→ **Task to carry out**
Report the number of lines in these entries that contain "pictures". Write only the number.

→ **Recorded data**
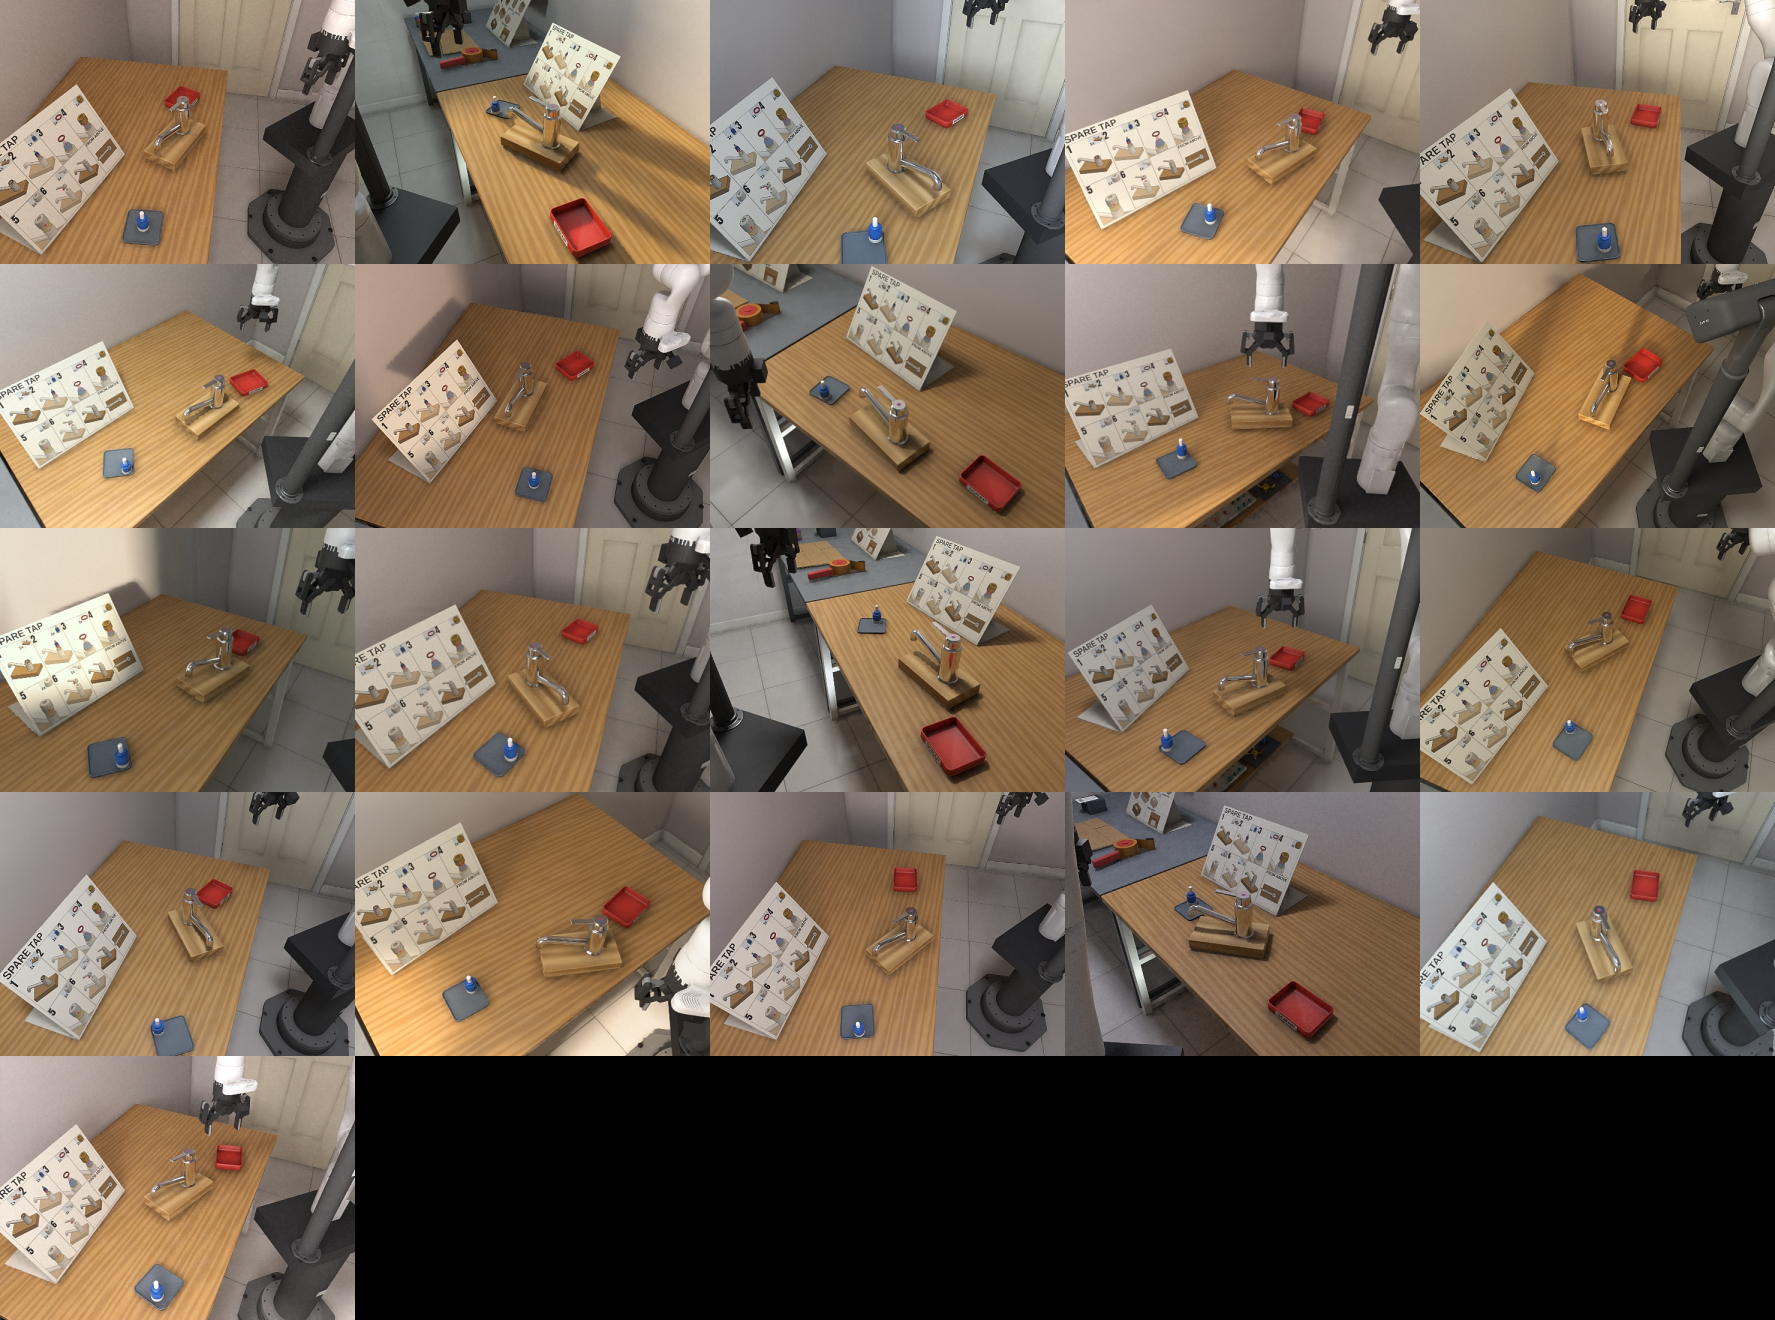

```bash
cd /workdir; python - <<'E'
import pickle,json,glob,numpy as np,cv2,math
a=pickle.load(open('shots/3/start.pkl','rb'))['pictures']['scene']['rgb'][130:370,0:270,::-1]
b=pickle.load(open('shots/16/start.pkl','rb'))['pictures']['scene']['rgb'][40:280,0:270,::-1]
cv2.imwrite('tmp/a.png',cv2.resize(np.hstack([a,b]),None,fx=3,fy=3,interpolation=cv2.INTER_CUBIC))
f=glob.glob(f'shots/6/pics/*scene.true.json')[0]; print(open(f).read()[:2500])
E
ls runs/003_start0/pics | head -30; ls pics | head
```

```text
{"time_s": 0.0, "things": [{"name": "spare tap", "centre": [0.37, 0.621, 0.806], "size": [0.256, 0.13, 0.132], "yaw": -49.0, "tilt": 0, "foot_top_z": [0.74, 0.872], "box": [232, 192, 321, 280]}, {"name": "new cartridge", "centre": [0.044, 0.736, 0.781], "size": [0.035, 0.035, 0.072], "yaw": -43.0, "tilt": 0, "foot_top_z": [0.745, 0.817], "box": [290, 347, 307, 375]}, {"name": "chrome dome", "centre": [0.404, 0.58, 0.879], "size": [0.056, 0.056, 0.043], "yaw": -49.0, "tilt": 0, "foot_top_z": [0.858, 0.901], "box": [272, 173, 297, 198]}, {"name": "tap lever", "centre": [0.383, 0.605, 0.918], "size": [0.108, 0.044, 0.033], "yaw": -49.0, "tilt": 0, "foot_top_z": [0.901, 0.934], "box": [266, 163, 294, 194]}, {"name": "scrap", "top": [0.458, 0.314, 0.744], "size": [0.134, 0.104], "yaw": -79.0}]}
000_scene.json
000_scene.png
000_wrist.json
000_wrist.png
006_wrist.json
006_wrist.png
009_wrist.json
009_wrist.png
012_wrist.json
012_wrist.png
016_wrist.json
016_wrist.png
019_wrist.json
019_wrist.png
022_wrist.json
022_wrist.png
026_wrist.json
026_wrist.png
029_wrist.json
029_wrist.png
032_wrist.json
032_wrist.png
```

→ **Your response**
2